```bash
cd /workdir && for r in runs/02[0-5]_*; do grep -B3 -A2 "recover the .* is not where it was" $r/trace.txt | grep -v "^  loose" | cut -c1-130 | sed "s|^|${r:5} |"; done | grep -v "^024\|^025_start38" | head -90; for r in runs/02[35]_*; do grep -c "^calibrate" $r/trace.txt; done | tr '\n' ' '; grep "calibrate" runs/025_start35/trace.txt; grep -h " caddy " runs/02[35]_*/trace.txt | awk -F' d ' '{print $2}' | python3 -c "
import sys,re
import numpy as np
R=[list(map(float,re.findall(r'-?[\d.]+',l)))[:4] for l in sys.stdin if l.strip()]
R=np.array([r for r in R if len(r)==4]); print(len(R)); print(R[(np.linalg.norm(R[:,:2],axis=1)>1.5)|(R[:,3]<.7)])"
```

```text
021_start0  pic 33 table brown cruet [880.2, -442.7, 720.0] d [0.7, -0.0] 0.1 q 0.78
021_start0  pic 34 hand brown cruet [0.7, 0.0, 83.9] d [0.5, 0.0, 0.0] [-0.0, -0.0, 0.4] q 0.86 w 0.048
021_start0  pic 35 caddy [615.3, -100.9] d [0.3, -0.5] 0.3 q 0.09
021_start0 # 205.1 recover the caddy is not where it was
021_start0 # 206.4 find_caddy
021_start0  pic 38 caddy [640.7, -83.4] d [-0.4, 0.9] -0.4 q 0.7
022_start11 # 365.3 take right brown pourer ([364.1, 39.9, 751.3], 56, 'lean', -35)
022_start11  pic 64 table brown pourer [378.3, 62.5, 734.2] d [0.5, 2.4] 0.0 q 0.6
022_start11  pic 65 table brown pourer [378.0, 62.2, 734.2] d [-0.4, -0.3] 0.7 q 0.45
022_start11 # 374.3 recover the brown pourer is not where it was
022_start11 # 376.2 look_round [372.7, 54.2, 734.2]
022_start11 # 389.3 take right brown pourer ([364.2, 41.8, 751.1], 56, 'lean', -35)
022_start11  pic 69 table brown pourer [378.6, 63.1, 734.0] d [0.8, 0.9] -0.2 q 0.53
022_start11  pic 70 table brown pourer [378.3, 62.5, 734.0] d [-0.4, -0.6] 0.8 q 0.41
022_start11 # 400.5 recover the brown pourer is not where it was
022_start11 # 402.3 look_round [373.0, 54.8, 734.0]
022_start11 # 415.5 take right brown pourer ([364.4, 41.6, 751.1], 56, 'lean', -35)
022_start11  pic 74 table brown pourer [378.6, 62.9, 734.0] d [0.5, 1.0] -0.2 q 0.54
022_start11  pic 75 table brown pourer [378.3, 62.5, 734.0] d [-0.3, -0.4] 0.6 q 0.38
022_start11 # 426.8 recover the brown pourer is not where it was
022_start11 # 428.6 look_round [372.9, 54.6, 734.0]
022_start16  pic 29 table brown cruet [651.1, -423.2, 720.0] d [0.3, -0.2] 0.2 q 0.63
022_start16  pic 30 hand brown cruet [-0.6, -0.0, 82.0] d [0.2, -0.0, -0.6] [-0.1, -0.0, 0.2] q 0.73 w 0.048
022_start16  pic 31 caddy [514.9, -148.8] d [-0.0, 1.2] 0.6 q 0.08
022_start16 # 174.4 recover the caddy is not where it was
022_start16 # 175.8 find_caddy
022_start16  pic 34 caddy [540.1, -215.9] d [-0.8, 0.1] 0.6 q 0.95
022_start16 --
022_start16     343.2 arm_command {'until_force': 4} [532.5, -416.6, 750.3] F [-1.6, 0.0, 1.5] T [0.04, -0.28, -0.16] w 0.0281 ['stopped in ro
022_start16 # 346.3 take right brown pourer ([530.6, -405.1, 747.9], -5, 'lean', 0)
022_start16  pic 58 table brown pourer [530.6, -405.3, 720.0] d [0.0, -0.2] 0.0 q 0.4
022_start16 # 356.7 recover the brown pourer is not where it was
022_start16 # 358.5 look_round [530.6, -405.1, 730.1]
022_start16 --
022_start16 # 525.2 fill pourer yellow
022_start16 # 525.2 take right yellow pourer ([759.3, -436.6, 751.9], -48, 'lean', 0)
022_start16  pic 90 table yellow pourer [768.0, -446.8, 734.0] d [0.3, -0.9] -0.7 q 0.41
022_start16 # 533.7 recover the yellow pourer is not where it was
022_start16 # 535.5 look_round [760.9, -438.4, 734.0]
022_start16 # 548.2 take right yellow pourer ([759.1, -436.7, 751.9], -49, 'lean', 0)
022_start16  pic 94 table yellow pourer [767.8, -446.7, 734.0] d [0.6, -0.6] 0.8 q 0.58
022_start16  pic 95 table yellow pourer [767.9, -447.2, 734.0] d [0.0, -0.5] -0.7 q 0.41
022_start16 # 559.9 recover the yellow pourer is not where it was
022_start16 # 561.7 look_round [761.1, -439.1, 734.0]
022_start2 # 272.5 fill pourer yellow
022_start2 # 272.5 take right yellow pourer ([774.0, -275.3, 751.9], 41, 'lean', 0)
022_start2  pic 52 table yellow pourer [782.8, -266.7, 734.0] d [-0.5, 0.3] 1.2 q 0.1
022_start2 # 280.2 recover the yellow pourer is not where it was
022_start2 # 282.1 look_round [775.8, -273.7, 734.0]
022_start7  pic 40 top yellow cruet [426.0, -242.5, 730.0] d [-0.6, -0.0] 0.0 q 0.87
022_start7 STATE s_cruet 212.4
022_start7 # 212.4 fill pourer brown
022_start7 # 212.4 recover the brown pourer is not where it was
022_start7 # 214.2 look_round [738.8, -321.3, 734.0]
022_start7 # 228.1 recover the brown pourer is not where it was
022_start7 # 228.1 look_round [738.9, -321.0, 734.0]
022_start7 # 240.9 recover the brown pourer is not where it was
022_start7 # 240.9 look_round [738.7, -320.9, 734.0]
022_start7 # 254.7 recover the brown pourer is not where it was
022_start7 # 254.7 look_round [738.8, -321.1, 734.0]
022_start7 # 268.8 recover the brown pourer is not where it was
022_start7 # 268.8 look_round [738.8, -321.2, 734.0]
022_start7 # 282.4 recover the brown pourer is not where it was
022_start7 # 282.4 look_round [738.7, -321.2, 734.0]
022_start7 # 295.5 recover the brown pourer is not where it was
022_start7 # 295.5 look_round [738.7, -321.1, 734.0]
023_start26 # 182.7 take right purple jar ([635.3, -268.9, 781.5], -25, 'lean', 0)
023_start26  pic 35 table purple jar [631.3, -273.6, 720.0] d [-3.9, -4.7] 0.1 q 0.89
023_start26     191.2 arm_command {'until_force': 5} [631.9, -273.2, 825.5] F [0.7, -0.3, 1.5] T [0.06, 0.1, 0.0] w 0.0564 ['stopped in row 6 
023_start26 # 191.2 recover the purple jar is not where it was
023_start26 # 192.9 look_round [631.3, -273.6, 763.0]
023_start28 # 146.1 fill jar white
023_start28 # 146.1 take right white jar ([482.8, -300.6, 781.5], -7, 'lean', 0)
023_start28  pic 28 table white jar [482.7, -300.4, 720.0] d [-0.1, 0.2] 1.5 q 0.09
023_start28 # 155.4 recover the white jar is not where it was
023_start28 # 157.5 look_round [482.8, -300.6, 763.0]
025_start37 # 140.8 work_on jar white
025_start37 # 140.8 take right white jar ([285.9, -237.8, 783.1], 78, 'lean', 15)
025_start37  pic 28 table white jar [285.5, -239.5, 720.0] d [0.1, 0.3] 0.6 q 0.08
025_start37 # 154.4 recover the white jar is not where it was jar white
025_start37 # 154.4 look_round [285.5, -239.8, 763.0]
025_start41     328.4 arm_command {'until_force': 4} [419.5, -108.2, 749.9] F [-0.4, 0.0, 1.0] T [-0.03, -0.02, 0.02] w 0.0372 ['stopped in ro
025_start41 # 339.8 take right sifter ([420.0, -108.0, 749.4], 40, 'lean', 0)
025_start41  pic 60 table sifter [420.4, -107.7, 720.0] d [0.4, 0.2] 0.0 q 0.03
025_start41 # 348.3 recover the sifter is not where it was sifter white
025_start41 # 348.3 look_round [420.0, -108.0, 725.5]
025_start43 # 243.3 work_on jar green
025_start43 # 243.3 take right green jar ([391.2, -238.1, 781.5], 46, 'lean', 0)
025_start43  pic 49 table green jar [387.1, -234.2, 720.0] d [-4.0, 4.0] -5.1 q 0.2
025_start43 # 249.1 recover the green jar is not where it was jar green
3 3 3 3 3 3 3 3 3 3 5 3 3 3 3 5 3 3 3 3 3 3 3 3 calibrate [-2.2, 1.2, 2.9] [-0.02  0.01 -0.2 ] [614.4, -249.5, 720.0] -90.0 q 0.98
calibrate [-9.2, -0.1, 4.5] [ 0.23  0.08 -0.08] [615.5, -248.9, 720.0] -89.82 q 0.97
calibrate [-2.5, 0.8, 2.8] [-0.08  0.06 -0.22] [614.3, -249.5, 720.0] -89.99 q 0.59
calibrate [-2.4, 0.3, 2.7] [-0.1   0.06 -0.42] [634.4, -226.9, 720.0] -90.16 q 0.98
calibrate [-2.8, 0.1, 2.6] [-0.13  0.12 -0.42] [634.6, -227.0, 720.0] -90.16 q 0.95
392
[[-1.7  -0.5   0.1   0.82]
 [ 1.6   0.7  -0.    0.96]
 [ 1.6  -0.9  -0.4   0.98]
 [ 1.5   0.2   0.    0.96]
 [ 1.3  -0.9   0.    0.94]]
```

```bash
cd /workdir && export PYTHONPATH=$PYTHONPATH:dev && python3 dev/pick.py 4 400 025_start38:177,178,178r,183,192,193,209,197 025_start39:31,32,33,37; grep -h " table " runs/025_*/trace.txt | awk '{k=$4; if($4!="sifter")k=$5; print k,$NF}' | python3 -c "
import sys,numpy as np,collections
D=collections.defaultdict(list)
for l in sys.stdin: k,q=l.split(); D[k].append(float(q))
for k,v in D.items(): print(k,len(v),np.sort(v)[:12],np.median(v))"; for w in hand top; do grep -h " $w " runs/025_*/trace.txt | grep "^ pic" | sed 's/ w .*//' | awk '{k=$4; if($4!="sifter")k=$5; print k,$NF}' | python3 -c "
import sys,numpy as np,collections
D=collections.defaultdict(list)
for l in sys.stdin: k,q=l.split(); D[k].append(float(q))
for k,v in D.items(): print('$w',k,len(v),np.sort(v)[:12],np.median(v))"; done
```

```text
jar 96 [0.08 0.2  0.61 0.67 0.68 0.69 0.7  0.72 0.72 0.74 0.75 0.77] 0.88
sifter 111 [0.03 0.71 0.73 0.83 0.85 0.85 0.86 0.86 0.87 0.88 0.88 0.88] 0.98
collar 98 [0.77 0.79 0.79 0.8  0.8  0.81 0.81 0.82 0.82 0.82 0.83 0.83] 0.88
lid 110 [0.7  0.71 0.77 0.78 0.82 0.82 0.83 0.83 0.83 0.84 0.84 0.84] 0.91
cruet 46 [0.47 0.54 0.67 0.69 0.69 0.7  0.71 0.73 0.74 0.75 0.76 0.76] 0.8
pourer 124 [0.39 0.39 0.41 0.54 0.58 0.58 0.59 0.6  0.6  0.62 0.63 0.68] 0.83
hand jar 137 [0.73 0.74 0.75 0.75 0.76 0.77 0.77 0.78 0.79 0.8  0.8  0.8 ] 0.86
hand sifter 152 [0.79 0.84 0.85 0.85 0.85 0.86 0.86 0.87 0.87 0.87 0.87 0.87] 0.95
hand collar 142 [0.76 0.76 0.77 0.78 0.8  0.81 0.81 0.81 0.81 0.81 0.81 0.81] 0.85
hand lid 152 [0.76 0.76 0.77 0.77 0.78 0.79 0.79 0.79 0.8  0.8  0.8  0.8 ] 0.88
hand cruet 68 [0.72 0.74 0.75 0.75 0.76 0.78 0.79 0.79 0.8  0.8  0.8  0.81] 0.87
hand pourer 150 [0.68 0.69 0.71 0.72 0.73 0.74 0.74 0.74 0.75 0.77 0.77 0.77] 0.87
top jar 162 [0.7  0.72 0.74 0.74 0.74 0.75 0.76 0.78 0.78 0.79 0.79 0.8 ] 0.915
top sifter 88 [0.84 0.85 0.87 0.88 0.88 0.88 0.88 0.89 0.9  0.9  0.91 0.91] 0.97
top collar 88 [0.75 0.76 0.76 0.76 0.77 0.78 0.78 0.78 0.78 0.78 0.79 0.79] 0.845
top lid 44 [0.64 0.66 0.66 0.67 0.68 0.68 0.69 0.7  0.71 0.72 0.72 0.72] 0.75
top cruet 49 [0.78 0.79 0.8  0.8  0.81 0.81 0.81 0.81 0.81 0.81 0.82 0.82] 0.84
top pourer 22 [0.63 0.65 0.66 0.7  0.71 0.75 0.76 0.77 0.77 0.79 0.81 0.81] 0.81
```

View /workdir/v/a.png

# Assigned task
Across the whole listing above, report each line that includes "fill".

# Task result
022_start16 # 525.2 fill pourer yellow
022_start2 # 272.5 fill pourer yellow
022_start7 # 212.4 fill pourer brown
023_start28 # 146.1 fill jar white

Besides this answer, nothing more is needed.